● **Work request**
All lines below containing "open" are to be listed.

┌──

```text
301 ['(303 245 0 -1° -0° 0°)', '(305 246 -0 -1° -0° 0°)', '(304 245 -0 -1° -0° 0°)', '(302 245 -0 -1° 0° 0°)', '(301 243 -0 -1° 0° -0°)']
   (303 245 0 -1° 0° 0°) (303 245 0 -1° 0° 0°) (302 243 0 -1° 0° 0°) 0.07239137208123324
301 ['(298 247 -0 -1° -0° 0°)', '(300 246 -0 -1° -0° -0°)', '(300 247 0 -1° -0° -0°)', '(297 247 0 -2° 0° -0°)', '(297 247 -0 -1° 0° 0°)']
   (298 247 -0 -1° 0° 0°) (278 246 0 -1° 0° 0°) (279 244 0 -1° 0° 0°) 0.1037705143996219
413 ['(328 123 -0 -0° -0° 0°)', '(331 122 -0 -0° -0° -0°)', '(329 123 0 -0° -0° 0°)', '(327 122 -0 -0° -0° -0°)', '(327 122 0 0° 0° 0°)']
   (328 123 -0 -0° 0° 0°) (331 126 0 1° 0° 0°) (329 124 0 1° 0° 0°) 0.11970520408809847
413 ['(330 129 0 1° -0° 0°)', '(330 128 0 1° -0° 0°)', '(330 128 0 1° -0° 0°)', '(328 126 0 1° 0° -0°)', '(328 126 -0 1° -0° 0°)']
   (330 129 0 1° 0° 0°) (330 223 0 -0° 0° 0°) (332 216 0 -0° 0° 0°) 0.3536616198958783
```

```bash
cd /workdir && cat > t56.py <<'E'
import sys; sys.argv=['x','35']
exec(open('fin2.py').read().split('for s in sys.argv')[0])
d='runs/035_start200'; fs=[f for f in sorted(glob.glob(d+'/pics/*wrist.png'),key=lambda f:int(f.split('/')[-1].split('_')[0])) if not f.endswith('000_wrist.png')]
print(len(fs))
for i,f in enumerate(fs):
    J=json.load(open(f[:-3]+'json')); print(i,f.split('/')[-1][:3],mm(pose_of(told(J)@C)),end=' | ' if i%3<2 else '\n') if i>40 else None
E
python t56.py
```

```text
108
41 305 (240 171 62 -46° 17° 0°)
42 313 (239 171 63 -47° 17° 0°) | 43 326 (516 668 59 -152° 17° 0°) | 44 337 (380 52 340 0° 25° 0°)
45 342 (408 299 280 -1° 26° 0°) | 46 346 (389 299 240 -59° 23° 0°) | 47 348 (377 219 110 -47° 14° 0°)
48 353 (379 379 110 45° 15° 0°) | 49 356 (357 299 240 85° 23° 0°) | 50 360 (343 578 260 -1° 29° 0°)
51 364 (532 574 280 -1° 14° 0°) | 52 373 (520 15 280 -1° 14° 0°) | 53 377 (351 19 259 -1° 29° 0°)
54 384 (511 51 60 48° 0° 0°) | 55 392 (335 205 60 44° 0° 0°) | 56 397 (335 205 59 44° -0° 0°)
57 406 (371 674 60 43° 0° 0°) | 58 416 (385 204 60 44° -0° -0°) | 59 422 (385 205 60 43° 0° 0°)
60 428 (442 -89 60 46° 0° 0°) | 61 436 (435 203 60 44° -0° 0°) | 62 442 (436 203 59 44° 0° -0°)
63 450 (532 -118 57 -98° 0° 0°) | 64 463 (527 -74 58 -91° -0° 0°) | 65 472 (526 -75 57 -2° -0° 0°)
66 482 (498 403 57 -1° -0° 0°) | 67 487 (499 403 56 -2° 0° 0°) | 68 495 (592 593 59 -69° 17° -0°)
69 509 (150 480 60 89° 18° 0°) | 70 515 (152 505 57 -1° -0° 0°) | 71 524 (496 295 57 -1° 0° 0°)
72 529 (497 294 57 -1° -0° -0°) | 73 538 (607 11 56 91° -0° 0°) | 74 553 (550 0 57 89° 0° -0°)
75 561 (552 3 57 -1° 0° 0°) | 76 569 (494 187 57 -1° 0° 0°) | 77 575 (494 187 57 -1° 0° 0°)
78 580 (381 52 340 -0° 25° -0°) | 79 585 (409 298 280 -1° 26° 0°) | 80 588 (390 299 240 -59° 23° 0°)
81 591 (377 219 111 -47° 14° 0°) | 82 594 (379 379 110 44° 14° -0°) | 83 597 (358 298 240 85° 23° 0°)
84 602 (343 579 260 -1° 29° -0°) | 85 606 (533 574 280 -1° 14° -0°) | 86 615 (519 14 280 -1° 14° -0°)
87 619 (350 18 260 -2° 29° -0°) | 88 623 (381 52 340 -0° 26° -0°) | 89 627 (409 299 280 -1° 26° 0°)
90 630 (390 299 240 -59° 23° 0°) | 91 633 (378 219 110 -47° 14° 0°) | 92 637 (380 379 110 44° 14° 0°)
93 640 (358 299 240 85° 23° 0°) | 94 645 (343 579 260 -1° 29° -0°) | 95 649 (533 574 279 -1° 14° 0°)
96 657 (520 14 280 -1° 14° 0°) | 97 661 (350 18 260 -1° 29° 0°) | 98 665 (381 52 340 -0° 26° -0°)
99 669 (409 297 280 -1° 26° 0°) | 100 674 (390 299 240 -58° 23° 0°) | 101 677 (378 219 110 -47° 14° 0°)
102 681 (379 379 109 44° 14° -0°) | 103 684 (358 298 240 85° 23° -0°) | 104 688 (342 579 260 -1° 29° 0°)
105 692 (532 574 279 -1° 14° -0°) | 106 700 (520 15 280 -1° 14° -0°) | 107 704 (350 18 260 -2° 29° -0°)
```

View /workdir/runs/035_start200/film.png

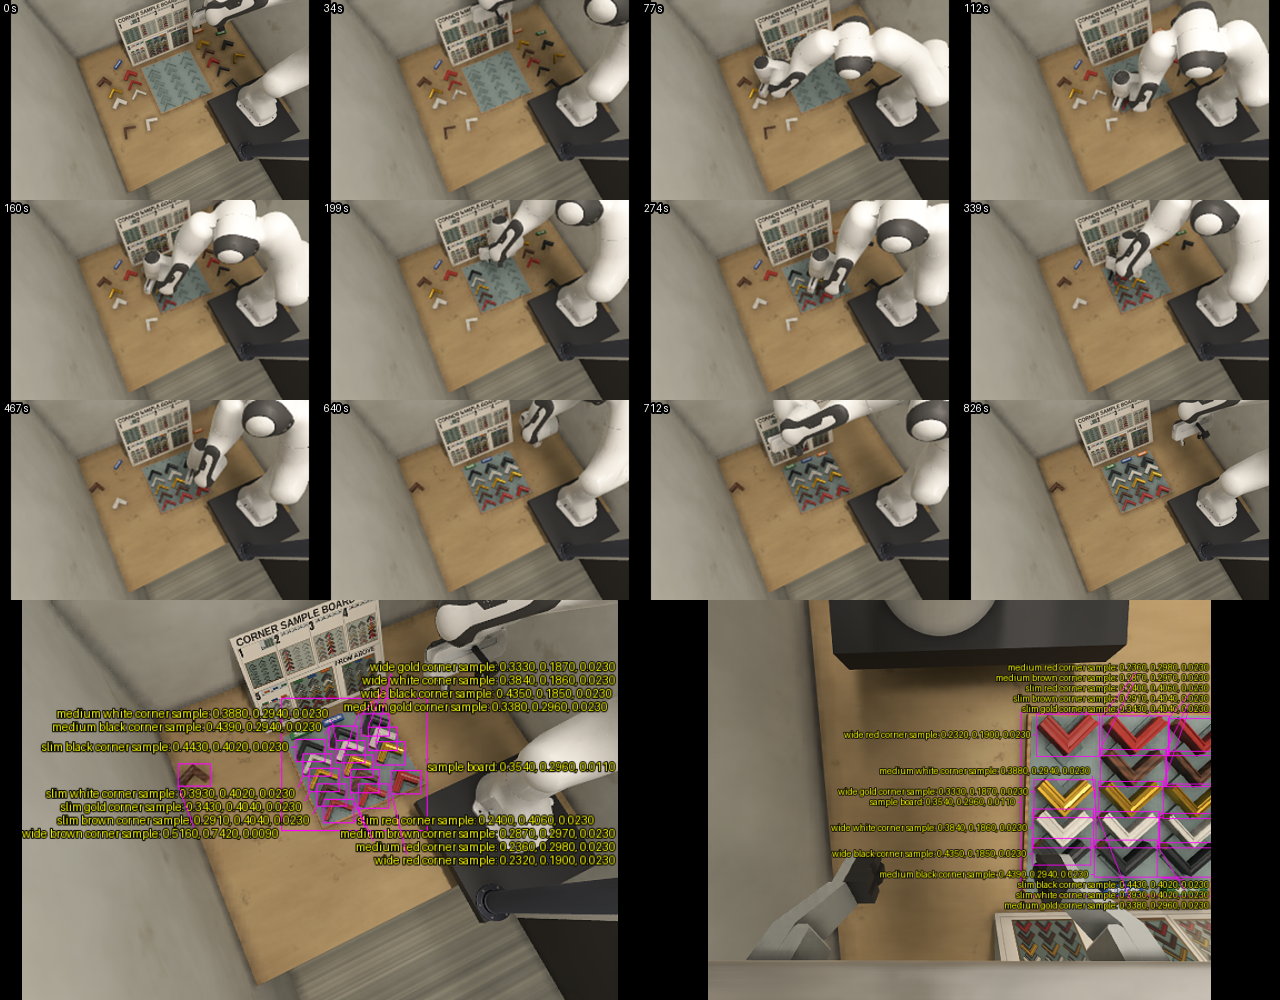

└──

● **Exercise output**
exec(open('fin2.py').read().split('for s in sys.argv')[0])
    J=json.load(open(f[:-3]+'json')); print(i,f.split('/')[-1][:3],mm(pose_of(told(J)@C)),end=' | ' if i%3<2 else '\n') if i>40 else None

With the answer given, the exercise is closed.